About 500 feet thicker

88 Energy said the Nanushuk formation was “encountered at ~600’ low to prognosis and is interpreted to be ~500’ thicker than that encountered in the wells drilled into the Willow oil field” analogue wells to the north of the company’s Peregrine project acreage.

“Encouragingly, the gamma log indicates the presence of more sand packages than those in the analogue wells and … the sand packages in Merlin 1 are generally cleaner in nature. … Oil shows were recorded over multiple intervals in the Nanushuk while drilling, including the primary targets,” 88 Energy reported.

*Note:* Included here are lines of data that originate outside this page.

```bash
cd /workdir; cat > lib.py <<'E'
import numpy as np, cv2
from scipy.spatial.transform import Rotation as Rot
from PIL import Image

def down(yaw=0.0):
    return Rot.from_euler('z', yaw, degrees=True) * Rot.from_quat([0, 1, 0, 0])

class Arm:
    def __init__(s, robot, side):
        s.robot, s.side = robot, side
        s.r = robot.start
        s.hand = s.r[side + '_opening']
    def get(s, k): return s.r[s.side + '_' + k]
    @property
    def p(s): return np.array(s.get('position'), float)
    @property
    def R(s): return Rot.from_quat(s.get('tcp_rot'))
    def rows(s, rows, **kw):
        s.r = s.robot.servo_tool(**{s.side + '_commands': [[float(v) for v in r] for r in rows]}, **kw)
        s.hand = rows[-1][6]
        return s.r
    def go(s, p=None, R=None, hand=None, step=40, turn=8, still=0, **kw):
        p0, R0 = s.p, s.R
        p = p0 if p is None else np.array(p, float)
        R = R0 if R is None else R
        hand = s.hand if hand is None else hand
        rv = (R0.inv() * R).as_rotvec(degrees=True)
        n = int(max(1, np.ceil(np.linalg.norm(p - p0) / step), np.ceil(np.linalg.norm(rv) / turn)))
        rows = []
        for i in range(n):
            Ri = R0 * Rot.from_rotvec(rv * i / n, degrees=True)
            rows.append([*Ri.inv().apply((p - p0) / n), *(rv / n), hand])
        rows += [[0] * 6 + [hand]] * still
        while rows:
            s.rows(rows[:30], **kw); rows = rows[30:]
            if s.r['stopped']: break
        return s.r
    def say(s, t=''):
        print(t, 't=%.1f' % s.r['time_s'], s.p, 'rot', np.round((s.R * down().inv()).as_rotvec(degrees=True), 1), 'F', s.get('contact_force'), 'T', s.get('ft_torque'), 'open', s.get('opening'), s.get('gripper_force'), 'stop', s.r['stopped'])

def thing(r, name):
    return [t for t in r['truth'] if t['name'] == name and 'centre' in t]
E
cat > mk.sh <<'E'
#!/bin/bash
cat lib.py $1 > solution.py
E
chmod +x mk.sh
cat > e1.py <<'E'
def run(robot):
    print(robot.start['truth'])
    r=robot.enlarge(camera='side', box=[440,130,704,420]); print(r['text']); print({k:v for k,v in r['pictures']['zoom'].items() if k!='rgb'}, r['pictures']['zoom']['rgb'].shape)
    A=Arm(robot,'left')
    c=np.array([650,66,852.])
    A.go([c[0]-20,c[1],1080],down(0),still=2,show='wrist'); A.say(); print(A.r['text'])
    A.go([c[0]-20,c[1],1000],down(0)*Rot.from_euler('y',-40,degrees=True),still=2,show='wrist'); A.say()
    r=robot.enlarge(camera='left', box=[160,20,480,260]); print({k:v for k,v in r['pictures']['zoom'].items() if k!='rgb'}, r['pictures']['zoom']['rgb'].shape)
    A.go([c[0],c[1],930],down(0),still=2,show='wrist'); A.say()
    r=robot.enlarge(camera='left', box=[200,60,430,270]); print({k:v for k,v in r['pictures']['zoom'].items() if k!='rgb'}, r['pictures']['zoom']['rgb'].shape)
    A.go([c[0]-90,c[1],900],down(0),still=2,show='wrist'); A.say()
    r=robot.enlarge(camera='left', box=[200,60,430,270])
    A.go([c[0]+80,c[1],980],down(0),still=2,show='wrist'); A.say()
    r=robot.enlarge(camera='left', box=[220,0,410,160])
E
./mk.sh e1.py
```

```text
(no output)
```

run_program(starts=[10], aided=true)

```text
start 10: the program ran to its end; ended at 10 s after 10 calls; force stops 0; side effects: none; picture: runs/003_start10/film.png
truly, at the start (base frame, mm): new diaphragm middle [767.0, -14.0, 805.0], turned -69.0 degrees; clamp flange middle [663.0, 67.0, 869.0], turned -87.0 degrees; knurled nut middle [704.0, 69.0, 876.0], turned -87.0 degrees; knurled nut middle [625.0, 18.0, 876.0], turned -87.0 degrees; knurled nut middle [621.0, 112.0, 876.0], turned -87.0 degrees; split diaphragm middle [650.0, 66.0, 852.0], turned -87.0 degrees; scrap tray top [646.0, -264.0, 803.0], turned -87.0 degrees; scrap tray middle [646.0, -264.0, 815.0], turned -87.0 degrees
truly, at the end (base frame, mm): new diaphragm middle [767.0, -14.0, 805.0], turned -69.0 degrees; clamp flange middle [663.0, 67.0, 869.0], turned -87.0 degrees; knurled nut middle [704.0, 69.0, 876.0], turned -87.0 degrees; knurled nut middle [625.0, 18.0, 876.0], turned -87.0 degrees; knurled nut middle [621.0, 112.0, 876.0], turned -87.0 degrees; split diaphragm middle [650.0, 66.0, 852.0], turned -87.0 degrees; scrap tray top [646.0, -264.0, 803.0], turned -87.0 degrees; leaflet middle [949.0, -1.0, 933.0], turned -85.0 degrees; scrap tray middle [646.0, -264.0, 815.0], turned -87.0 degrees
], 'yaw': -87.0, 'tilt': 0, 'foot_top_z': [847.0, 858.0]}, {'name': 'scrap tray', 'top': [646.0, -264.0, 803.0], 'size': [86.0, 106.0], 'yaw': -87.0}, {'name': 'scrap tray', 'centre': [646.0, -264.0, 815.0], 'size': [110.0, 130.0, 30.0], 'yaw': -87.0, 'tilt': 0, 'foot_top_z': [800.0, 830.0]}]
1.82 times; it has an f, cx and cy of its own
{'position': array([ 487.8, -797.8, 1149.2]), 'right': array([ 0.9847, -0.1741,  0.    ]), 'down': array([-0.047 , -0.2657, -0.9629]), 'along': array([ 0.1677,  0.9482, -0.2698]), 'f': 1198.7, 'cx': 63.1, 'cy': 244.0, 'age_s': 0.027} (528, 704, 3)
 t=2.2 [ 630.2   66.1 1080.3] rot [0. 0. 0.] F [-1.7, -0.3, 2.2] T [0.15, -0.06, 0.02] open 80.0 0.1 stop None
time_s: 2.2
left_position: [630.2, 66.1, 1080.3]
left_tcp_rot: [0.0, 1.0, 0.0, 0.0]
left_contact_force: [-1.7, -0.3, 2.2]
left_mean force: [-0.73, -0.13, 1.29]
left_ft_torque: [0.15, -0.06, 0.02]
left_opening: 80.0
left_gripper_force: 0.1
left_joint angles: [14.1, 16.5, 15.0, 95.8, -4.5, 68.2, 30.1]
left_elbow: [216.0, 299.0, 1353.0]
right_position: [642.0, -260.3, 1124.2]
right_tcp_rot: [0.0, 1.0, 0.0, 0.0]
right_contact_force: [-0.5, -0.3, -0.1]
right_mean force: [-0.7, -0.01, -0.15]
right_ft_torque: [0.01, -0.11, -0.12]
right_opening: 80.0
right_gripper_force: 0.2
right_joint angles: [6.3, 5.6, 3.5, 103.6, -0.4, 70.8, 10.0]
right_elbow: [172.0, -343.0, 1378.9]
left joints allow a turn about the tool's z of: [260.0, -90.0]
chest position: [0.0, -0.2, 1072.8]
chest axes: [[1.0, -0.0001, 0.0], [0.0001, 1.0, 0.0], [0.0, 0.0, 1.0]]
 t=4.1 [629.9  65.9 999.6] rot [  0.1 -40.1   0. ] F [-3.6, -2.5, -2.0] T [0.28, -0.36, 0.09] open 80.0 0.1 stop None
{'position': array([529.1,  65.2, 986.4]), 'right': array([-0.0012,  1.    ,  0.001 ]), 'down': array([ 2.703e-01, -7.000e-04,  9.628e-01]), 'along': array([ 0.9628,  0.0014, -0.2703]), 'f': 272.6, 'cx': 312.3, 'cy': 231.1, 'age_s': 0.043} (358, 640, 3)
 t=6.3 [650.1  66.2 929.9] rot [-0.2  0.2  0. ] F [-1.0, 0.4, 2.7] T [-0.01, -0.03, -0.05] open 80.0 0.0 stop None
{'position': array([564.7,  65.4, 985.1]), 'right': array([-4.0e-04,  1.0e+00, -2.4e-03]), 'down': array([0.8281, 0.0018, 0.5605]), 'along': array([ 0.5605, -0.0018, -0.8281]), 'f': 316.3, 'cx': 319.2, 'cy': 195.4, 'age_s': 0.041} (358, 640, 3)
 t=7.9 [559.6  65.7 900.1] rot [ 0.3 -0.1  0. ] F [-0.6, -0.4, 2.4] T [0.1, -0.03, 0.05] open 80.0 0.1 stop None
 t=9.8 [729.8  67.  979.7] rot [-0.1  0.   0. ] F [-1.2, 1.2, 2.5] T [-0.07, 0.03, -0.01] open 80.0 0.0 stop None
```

Fluorescence “ranged from relatively weak to moderate ‘dry’ … with slow to moderate sometimes fast streaming cut when exposed to solvent. Mud gas peaks were also recorded and, although generally not of the same scale of the increase in total gas above background as that seen in the analogue wells, one of the prospective horizons in Merlin 1 did have substantially elevated total gas, similar to that in the analogue wells,” the company said.

Heavier gas components, “including C5, were observed over multiple intervals,” 88 Energy said. “Resistivity was elevated over these intervals and is encouraging, particularly in the context that the Nanushuk is considered a low resistivity play type.”

Fluorescence, the company said, was also “observed in the drilling mud (‘pops’) accompanied by a petroliferous odor over three of the target intervals. Significantly, one of these intervals is interpreted to be part of a potentially separate, sand package that is also present in the Harrier prospect,” which is also part of the Peregrine project.

Merlin 1 is targeting 645 million barrels of gross mean prospective resource. A second well, Harrier-1, expected to be drilled in winter 2022, is targeting gross mean prospective resource of 417 million barrels.

Umiat acquisition update

In its March 31 update, 88 Energy announced that its acquisition conditions have all been satisfied for the Umiat oil field.

“The final condition related to the acquisition of the … oil field is now complete with cement work associated with plugging and abandoning of two historical wells at the field now executed,” the company said, noting “remedial site work will be finalized in the near-term.”

Umiat is an historic oil discovery made in 1945 in shallow Brookian (Nanushuk) sandstones, located immediately adjacent to the southern boundary of the Peregrine project.

The field is covered by two leases totaling 17,633 acres that are in a unit formed in September 2019 with an initial 10 year term.

“The current conditions of the unit stipulate a well commitment (exploration or appraisal) by Aug. 31, 2022,” 88 Energy said.

Eleven appraisal wells were drilled in the Umiat field by 1953, several of which were tested, the company reported: “Umiat 5 flowed 268 barrels per day on a 3-month test and Umiat 8 had a peak flow rate of 5.9 million cubic feet per day of natural gas during a 4-day test.”

Little work was done until 2013-14 when Linc Energy drilled two wells, Umiat 18 and Umiat 23H. Umiat 23H was tested with a maximum flow rate of 800 barrels per day and sustained flow of 200 barrels per day, 88 Energy said.